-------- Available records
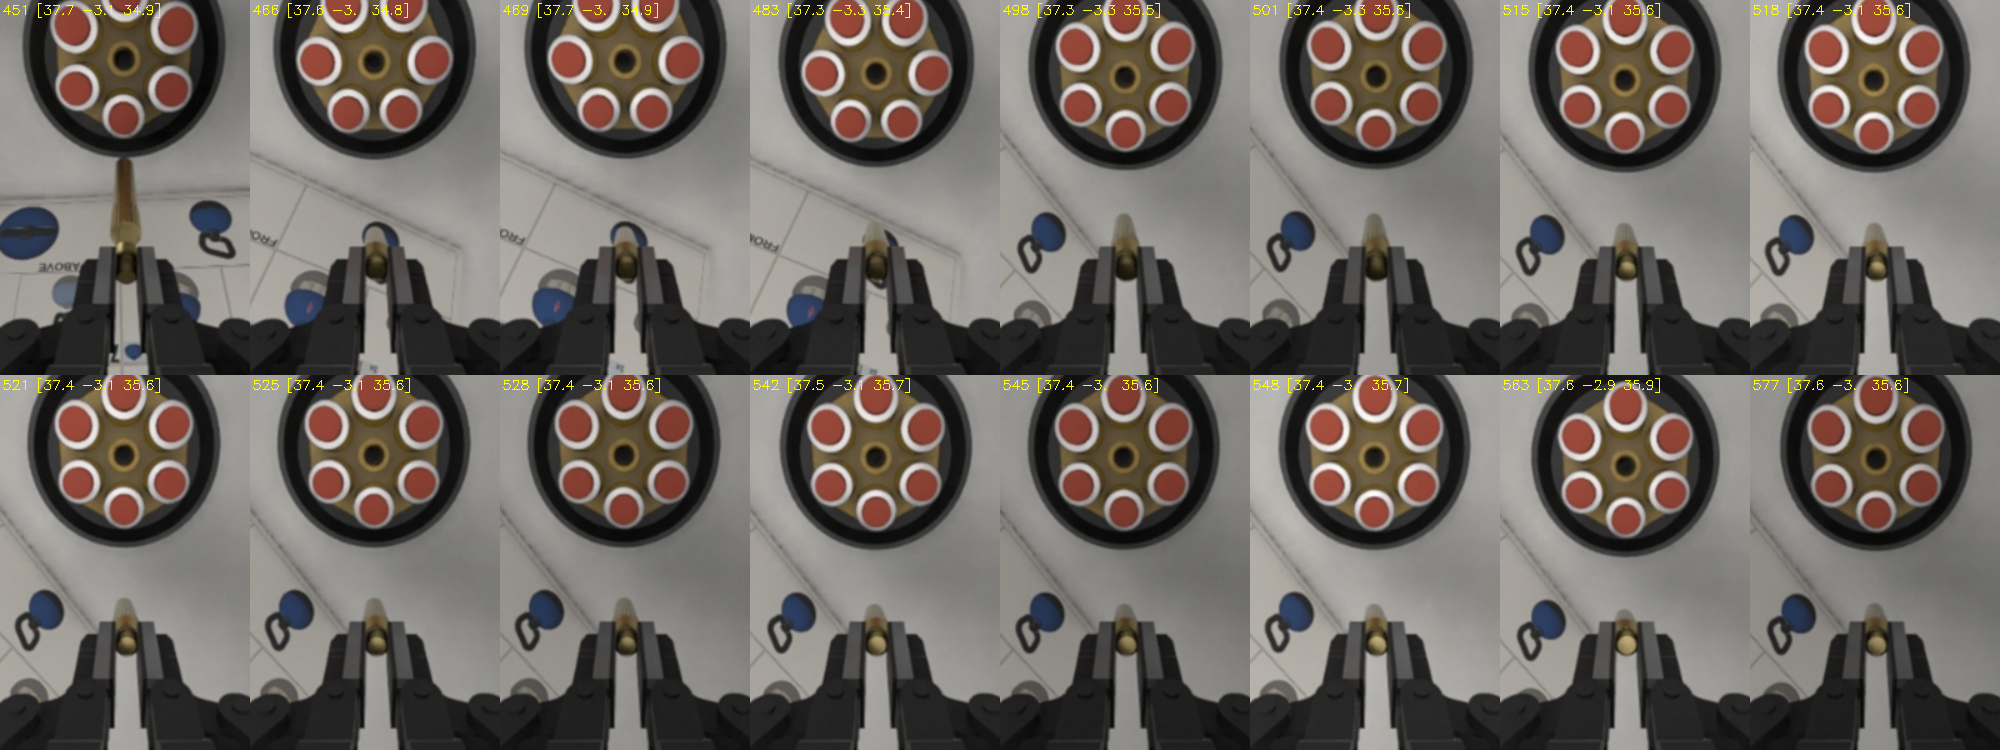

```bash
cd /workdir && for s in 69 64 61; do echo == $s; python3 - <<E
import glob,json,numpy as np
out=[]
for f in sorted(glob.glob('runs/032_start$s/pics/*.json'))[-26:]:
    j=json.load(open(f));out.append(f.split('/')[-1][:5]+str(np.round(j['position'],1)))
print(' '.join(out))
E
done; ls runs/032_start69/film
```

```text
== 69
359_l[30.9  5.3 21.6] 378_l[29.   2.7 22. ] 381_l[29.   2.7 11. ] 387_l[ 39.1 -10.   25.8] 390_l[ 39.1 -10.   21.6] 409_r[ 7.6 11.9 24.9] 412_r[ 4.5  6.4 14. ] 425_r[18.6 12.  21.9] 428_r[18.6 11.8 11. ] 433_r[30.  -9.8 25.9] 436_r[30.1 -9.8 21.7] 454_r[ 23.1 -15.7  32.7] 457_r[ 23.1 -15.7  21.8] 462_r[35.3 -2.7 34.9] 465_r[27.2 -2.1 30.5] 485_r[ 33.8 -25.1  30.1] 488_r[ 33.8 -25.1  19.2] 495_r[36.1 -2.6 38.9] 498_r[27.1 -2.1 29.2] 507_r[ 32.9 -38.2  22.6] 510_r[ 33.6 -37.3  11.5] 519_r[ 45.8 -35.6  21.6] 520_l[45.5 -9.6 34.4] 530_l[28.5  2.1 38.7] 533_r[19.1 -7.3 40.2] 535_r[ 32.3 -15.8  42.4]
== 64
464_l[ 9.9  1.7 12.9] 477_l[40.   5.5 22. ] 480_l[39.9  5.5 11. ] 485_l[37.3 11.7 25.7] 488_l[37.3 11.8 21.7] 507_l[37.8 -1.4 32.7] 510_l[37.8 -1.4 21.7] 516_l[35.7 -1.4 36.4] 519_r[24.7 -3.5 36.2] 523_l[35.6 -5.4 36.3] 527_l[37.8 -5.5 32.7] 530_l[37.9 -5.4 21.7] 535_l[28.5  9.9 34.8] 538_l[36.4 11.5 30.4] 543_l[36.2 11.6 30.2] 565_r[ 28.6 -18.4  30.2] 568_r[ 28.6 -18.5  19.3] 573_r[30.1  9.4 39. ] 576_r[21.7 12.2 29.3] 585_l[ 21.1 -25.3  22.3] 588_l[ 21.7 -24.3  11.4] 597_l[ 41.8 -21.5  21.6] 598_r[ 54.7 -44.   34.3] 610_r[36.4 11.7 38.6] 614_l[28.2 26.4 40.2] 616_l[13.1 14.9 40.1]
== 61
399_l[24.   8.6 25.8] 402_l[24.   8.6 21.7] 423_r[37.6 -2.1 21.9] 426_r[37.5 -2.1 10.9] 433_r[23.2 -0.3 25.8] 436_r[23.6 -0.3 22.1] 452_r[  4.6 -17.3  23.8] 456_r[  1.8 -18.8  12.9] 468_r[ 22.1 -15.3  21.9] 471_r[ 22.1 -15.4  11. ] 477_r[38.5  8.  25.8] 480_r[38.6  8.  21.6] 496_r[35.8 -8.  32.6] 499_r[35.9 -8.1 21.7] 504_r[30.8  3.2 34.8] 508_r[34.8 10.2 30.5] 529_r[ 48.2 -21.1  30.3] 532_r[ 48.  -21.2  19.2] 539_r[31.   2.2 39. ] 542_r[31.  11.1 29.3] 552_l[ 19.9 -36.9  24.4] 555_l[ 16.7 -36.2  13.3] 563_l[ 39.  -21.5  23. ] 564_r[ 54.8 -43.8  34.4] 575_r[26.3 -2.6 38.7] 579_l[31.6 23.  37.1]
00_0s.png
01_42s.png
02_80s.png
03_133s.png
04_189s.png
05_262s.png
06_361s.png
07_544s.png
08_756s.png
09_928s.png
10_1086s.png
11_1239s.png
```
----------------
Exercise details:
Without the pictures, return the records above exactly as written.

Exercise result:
```bash
cd /workdir && for s in 69 64 61; do echo == $s; python3 - <<E
import glob,json,numpy as np
out=[]
for f in sorted(glob.glob('runs/032_start$s/pics/*.json'))[-26:]:
    j=json.load(open(f));out.append(f.split('/')[-1][:5]+str(np.round(j['position'],1)))
print(' '.join(out))
E
done; ls runs/032_start69/film
```

```text
== 69
359_l[30.9  5.3 21.6] 378_l[29.   2.7 22. ] 381_l[29.   2.7 11. ] 387_l[ 39.1 -10.   25.8] 390_l[ 39.1 -10.   21.6] 409_r[ 7.6 11.9 24.9] 412_r[ 4.5  6.4 14. ] 425_r[18.6 12.  21.9] 428_r[18.6 11.8 11. ] 433_r[30.  -9.8 25.9] 436_r[30.1 -9.8 21.7] 454_r[ 23.1 -15.7  32.7] 457_r[ 23.1 -15.7  21.8] 462_r[35.3 -2.7 34.9] 465_r[27.2 -2.1 30.5] 485_r[ 33.8 -25.1  30.1] 488_r[ 33.8 -25.1  19.2] 495_r[36.1 -2.6 38.9] 498_r[27.1 -2.1 29.2] 507_r[ 32.9 -38.2  22.6] 510_r[ 33.6 -37.3  11.5] 519_r[ 45.8 -35.6  21.6] 520_l[45.5 -9.6 34.4] 530_l[28.5  2.1 38.7] 533_r[19.1 -7.3 40.2] 535_r[ 32.3 -15.8  42.4]
== 64
464_l[ 9.9  1.7 12.9] 477_l[40.   5.5 22. ] 480_l[39.9  5.5 11. ] 485_l[37.3 11.7 25.7] 488_l[37.3 11.8 21.7] 507_l[37.8 -1.4 32.7] 510_l[37.8 -1.4 21.7] 516_l[35.7 -1.4 36.4] 519_r[24.7 -3.5 36.2] 523_l[35.6 -5.4 36.3] 527_l[37.8 -5.5 32.7] 530_l[37.9 -5.4 21.7] 535_l[28.5  9.9 34.8] 538_l[36.4 11.5 30.4] 543_l[36.2 11.6 30.2] 565_r[ 28.6 -18.4  30.2] 568_r[ 28.6 -18.5  19.3] 573_r[30.1  9.4 39. ] 576_r[21.7 12.2 29.3] 585_l[ 21.1 -25.3  22.3] 588_l[ 21.7 -24.3  11.4] 597_l[ 41.8 -21.5  21.6] 598_r[ 54.7 -44.   34.3] 610_r[36.4 11.7 38.6] 614_l[28.2 26.4 40.2] 616_l[13.1 14.9 40.1]
== 61
399_l[24.   8.6 25.8] 402_l[24.   8.6 21.7] 423_r[37.6 -2.1 21.9] 426_r[37.5 -2.1 10.9] 433_r[23.2 -0.3 25.8] 436_r[23.6 -0.3 22.1] 452_r[  4.6 -17.3  23.8] 456_r[  1.8 -18.8  12.9] 468_r[ 22.1 -15.3  21.9] 471_r[ 22.1 -15.4  11. ] 477_r[38.5  8.  25.8] 480_r[38.6  8.  21.6] 496_r[35.8 -8.  32.6] 499_r[35.9 -8.1 21.7] 504_r[30.8  3.2 34.8] 508_r[34.8 10.2 30.5] 529_r[ 48.2 -21.1  30.3] 532_r[ 48.  -21.2  19.2] 539_r[31.   2.2 39. ] 542_r[31.  11.1 29.3] 552_l[ 19.9 -36.9  24.4] 555_l[ 16.7 -36.2  13.3] 563_l[ 39.  -21.5  23. ] 564_r[ 54.8 -43.8  34.4] 575_r[26.3 -2.6 38.7] 579_l[31.6 23.  37.1]
00_0s.png
01_42s.png
02_80s.png
03_133s.png
04_189s.png
05_262s.png
06_361s.png
07_544s.png
08_756s.png
09_928s.png
10_1086s.png
11_1239s.png
```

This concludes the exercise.